Whatever the case, let’s also rebut the demonization of the Quds force commander and place his history in proper perspective.

Qasem Soleimani was the equivalent of a special forces general in Western military organizations. He commanded the Quds Force, the clandestine, unconventional warfare arm of the Islamic Revolutionary Guards Corps (IRGC). He was not the only IRGC general but he was primus inter pares amongst them and a revered figure in Iran. Think George Patton, Douglas McArthur and Dwight Eisenhower rolled into one. Having risen through the ranks on the basis of intelligence and bravery in battle, his mission was to fight, via covert, irregular and indirect means, all enemies of the Islamic Republic. To that end he was a loyal servant of his faith and his country, just as many honoured Western military figures have been in their homelands.

Soleimani was tasked with fighting Iran’s enemies and defending its geopolitical interests. Iran’s enemies include the US, Israel and the Sunni Arab oligarchies that are the West’s “friends” in the Middle East. Iran’s interests include consolidating its sphere of influence in places where Shiite populations are significant, to include the Levant (Lebanon and Syria), Afghanistan, Iraq and Gulf states. It has an interest in undermining Israel and the Sunni Arab oligarchies. It has an interest in confronting the US military presence in the Persian Gulf and rest of the Middle East. It aspires to reclaim its place as a major regional power in the face of these adversaries.

To that end Soleimani cultivated proxies across the world, including Hezbollah, Hamas, a number of Shiite militias in Iraq and Yemen, and off-shoots in such distant places as Venezuela and Paraguay. These proxies were tasked with a number of unconventional missions, including support for the Assad regime in Syria, attacks on Sunnis and occupying forces in post-invasion Iraq, and attacks on Israeli interests world-wide. He and his proxies were and are devoted adversaries of Sunni Wahhabist/Salafist al-Qaeda and ISIS, to the point that the US provided air cover for the Iran-backed Shiia militias in Iraq during the war against their common foe. Read that again: at one time the US cooperated in combat with Soleimani’s allies in Iraq in the fight against ISIS.

It is true that the Quds Force trains, equips, supplies, technically and tactically aids and funds irregular warfare actors that use terrorism as a tactic. It is true that Iran-backed Shiia Iraqi militias killed occupying US troops via ambushes and IED attacks in order to hasten their departure from that country. It is true that these militias have committed atrocities against civilians, including market bombings in Sunni dominant areas of Iraq and Syria. But it should be remembered that the Sunni Arab world is not above such things, and the US has a sorry history of aiding, equipping and funding rightwing death squads throughout Latin America and elsewhere (anyone remember the “Contras?” They were, after all, an irregular militia attacking the Sandinista regime in Nicaragua).
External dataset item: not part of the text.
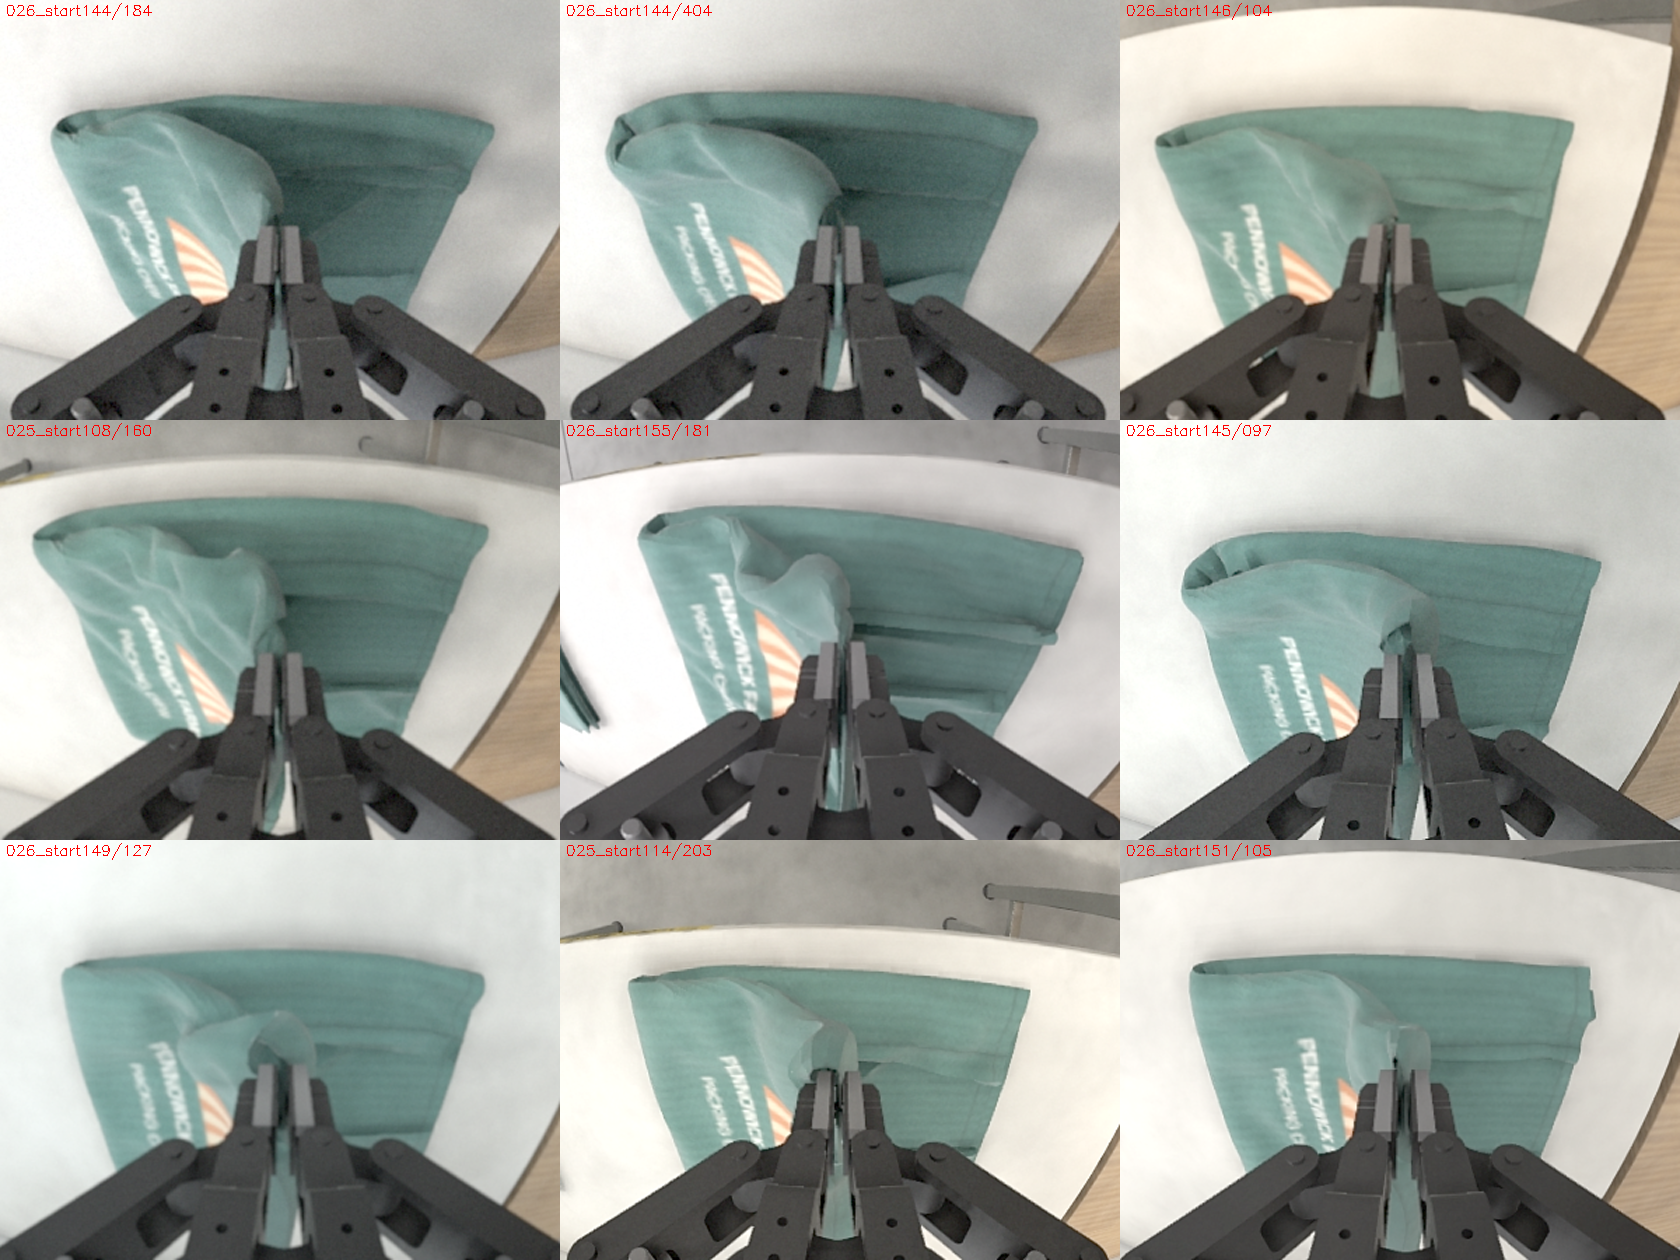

It is also true that the US killed thousands of civilians in Iraq and Afghanistan in its self-proclaimed “war on terror” (sic).

It is therefore a bit precious of the Trump administration to talk of Soleimani as if he was Hitler’s twin. He was ruthless, to be sure. But in that regard he was no different than most any other professional special operator, especially when the proxies that he helped organize and equip had and have considerable degrees of operational autonomy in the areas in which they are located (because tactical flexibility is a key to guerrilla warfare success). 

Mention here of the sins of others is not about “whataboutism.” It is about the reality of Soleimani’s profession. So let us return to the circumstances and consequences of his death.

The Pentagon statement that Soleimani was killed “at the president’s direction” implies a desire to distance the military from the decision to strike. Also, Trump falsely claimed that Soleimani was responsible for terrorist attacks “from London to New Delhi.” That is a distortion of the truth.

The vast majority of Islam-inspired attacks over the last three decades were committed by Sunni extremists, not Shiites. Although Iran was behind the bombing of the Israeli Embassy and Jewish Community Centre in Buenos Aires in the 1990s, attempted a revenge attack in San Diego on the captain of the US destroyer that downed an Iranian airliner that same decade and targeted Israelis in places like Thailand in the years that followed, it has been very careful in its operational focus, concentrating primarily on the region in which it is located. In contrast, terrorist attacks in Bali, Spain, London, France, Russia, India, Pakistan and the Philippines, to say nothing of the US, have all been the work of Sunni extremists supported by governments that are ostensibly friends and allies of the West. Given the silence that is directed towards these governments by the likes of the US, the claims that Soleimani and Iran are the greatest sponsors of terrorism in the world is a classic case of selection bias (at best) or rank hypocrisy (at worst). 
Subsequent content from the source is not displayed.